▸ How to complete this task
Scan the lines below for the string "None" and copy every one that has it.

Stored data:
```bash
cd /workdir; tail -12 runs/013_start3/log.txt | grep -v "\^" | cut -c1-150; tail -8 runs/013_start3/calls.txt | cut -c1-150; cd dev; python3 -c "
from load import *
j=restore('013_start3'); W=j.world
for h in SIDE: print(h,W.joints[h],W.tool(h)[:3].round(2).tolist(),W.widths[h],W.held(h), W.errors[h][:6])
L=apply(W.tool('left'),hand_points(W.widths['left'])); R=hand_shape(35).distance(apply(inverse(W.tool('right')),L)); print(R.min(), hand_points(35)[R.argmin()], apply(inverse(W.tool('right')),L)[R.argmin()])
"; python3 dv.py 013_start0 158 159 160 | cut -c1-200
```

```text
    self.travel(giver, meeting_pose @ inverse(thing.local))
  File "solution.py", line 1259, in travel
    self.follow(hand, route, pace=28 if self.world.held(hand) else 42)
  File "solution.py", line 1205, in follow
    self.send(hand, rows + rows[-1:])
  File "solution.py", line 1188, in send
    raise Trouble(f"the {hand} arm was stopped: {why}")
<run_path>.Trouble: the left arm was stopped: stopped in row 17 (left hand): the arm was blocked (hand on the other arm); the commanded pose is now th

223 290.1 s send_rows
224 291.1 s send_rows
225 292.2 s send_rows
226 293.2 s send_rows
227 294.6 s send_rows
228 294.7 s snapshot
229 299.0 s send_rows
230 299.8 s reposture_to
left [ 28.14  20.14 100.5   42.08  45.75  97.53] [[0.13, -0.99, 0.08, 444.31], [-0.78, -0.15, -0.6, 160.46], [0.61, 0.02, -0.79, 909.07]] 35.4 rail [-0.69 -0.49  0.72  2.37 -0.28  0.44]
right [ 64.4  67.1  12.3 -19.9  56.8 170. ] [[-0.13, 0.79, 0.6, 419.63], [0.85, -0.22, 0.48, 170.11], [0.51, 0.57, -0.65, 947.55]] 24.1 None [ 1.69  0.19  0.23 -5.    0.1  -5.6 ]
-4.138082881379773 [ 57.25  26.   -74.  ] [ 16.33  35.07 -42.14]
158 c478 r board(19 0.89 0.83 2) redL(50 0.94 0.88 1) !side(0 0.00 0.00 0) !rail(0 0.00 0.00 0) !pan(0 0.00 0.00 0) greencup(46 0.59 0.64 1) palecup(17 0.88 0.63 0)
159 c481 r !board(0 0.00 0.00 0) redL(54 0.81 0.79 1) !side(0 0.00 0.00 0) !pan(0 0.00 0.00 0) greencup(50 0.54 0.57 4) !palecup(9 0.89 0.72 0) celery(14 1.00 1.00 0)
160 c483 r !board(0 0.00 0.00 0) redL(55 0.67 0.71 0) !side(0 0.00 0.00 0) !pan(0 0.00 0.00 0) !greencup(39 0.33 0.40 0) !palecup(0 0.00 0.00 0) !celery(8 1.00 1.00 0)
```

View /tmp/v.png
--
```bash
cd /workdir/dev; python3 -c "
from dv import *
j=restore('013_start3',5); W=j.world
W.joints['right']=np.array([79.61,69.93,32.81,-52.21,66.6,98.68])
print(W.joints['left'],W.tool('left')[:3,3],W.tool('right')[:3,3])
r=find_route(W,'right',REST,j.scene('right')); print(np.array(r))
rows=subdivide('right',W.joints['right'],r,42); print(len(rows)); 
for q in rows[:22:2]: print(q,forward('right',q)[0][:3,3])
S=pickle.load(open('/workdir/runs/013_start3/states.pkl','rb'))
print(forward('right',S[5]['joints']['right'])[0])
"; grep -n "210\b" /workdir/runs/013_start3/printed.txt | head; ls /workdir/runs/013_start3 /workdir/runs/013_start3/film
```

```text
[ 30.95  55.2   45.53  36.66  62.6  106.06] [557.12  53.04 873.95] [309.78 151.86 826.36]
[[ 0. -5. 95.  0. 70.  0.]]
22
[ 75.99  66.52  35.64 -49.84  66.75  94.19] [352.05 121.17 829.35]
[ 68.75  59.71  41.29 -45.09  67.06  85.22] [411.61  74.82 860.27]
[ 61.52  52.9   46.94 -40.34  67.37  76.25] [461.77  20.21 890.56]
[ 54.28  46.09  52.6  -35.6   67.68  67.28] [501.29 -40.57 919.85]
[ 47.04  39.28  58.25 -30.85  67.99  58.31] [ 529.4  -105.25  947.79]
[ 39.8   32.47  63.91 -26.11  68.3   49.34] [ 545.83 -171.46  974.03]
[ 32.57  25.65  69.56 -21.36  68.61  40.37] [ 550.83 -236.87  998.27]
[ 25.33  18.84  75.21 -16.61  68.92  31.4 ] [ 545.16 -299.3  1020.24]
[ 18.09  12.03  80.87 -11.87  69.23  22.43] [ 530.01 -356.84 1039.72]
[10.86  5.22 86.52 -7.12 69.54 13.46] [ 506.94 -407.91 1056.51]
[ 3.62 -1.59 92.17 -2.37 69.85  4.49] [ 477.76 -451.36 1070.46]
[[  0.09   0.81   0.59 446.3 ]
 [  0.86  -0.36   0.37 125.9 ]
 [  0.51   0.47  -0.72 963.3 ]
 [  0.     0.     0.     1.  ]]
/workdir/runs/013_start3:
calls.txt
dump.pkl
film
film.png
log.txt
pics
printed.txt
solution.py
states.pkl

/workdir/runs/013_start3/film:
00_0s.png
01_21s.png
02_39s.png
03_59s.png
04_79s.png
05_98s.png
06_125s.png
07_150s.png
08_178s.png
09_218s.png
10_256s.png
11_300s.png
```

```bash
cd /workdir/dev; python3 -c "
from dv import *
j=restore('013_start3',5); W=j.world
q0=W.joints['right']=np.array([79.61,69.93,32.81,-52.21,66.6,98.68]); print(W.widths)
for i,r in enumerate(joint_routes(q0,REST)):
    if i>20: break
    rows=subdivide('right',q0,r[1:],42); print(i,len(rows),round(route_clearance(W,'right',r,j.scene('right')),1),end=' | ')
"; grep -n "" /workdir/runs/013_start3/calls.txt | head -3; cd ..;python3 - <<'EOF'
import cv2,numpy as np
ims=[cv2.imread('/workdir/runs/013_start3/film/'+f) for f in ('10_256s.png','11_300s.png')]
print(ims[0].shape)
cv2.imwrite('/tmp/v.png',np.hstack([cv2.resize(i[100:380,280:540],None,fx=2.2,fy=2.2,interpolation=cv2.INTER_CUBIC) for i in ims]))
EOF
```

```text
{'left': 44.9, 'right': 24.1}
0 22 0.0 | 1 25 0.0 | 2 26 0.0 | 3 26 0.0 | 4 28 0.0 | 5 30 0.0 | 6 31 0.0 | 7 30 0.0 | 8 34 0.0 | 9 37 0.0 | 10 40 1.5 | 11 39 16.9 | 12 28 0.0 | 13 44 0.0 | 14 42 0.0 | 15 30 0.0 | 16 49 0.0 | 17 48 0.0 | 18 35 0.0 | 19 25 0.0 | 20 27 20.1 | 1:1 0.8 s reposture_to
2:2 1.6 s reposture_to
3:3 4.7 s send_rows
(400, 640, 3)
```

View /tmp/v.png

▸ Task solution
right [ 64.4  67.1  12.3 -19.9  56.8 170. ] [[-0.13, 0.79, 0.6, 419.63], [0.85, -0.22, 0.48, 170.11], [0.51, 0.57, -0.65, 947.55]] 24.1 None [ 1.69  0.19  0.23 -5.    0.1  -5.6 ]
cv2.imwrite('/tmp/v.png',np.hstack([cv2.resize(i[100:380,280:540],None,fx=2.2,fy=2.2,interpolation=cv2.INTER_CUBIC) for i in ims]))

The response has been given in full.